Aufgrund des Gesagten ist die Beschwerde in dem Sinne gutzuheissen, dass die angefochtene Verfügung vom 16. Januar 2007 aufgehoben und die Sache an die Beschwerdegegnerin zurückgewiesen wird, damit diese, nach erfolgter Abklärung im Sinne der Erwägungen, neu verfüge.
5. Nach Art. 69 Abs. 1bis IVG, in Kraft seit dem 1. Juli 2006, ist in Abweichung von Art. 61 lit. a ATSG das Beschwerdeverfahren bei Streitigkeiten um die Bewilligung oder die Verweigerung von Leistungen der Invalidenversicherung kostenpflichtig. Der Anspruch auf berufliche Massnahmen oder eine Rente stellt eine Leistung der Invalidenversicherung dar. Die Verfahrenskosten werden nach dem Verfahrensaufwand und unabhängig vom Streitwert bemessen. Nachdem die Beschwerdegegnerin unterliegt, sind ihr die Verfahrenskosten von Fr. 800.-- aufzuerlegen.
Der Einzelrichter erkennt:
1. Die Beschwerde wird in dem Sinne gutgeheissen, dass die angefochtene Verfügung vom 16. Januar 2007 aufgehoben wird und die Sache an die Sozialversicherungsanstalt des Kantons Zürich, IV-Stelle, zurückgewiesen wird, damit diese, nach erfolgter Abklärung im Sinne der Erwägungen, neu verfüge.
2. Die Gerichtskosten von Fr. 800.-- werden der Beschwerdegegnerin auferlegt. Rechnung und Einzahlungsschein werden der Kostenpflichtigen nach Eintritt der Rechtskraft zugestellt.
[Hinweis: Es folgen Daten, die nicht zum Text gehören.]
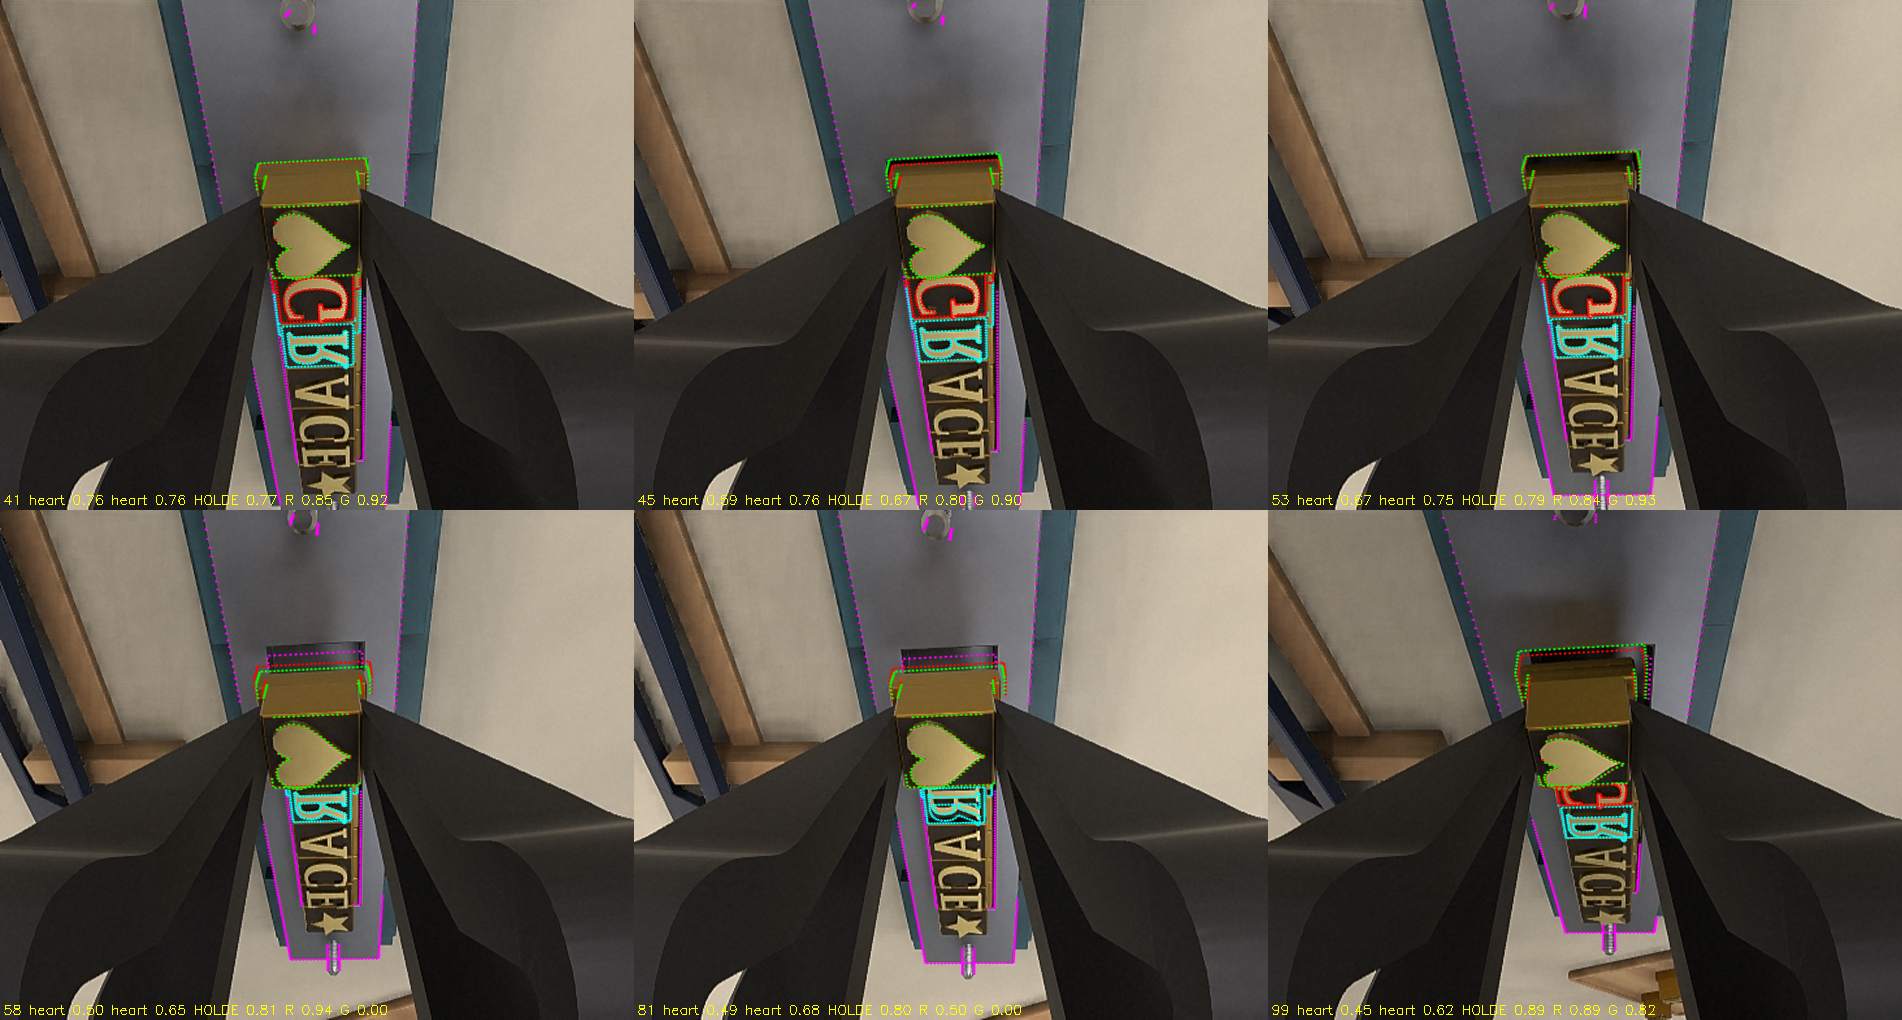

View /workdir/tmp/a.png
3. Zustellung gegen Empfangsschein an:
- X.___
- Sozialversicherungsanstalt des Kantons Zürich, IV-Stelle
- Bundesamt für Sozialversicherung
sowie nach Eintritt der Rechtskraft an:
- Gerichtskasse
4. Gegen diesen Entscheid kann innert 30 Tagen seit der Zustellung beim Bundesgericht Beschwerde eingereicht werden (Art. 90 ff. des Bundesgesetzes über das Bundesgericht, BGG). Die Frist steht während folgender Zeiten still: vom siebten Tag vor Ostern bis und mit dem siebten Tag nach Ostern, vom 15. Juli bis und mit 15. August sowie vom 18. Dezember bis und mit dem 2. Januar (Art. 46 BGG).
Die Beschwerdeschrift ist dem Bundesgericht, Schweizerhofquai 6, 6004 Luzern, zuzustellen.
Die Beschwerdeschrift hat die Begehren, deren Begründung mit Angabe der Beweismittel und die Unterschrift zu enthalten; der angefochtene Entscheid sowie die als Beweismittel angerufenen Urkunden sind beizulegen, soweit die Partei sie in Händen hat (Art. 42 BGG).